By some measures, the stresses on the European financial system are approaching or even exceeding levels last seen after the bankruptcy of Lehman Brothers in 2008. For example, market perception of the risk that two large banks in the euro area could fail in the next year have surpassed the previous peak in 2009, according to data in the E.C.B.’s Financial Stability Review.
“The transmission of tensions among sovereigns, across banks and between the two intensified to take on systemic crisis proportions not witnessed since the collapse of Lehman Brothers three years ago,” the report said.
Several negative developments are converging, the report said.

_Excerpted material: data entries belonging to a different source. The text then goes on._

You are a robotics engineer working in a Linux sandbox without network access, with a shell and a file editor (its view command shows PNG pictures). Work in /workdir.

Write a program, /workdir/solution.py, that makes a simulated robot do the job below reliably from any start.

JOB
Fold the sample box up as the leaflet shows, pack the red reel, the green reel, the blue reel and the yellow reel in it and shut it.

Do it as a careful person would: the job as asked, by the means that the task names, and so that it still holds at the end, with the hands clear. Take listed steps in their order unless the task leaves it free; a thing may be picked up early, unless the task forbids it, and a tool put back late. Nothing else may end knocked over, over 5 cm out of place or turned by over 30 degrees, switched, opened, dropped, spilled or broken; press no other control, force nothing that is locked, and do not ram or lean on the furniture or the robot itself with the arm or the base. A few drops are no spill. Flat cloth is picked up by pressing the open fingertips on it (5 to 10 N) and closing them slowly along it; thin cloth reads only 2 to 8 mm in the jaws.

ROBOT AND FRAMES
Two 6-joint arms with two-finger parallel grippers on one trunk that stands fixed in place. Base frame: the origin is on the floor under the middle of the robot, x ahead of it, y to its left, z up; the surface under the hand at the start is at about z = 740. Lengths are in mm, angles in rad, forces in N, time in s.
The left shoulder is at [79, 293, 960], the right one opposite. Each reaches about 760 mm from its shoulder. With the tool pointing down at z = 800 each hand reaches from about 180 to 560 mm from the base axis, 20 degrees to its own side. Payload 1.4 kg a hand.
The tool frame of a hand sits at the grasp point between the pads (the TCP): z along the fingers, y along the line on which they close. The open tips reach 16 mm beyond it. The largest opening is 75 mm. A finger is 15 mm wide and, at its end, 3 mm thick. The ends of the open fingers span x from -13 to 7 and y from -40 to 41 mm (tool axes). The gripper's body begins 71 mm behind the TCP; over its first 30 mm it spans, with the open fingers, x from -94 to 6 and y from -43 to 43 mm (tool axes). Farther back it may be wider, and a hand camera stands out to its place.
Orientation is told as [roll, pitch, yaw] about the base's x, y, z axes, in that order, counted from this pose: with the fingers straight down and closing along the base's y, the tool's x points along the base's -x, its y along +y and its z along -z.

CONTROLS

Banks must roll over about €220 billion, or $286 billion, in debt during the first three months of 2012, even as market funding has become scarce and expensive. Credit crunches are already visible in some countries like Ireland, Vitor Constâncio, the vice president of the E.C.B., told reporters Monday.
Meanwhile, slower economic growth is likely to lead to an increase in bad loans, which will further weaken lenders.
“The whole year is going to be a difficult year for the banks,” Mr. Draghi said.
But Mr. Draghi and Mr. Constâncio said that the E.C.B. addressed the problem when, earlier this month, the bank announced plans to begin lending money to banks at 1 percent interest for as long as three years. The action was one of a series of moves designed to ensure that banks have the money they need to support economic growth.
The measures “will eliminate all excuses to say that credit could decelerate,” Mr. Constâncio said.
Echoing recent statements by Mr. Draghi, the Stability Review leaned on political leaders to swiftly deploy measures they have agreed on to contain the crisis, such as the new euro area bailout fund.
Mr. Constâncio also criticized European leaders for a plan, supposedly voluntary, under which investors would accept a 50 percent decline in the value of their holdings of Greek bonds. That action in July put markets on notice that default of a euro zone country was not unthinkable, and raised pressure on other countries, Mr. Constâncio said.
Political leaders have since said that Greece will be a unique case, a statement some investors have taken as an implied guarantee on the debt of other countries. Asked if there was in fact a guarantee, Mr. Constâncio put the onus on governments to implement policies “that will counter the risk of that happening.”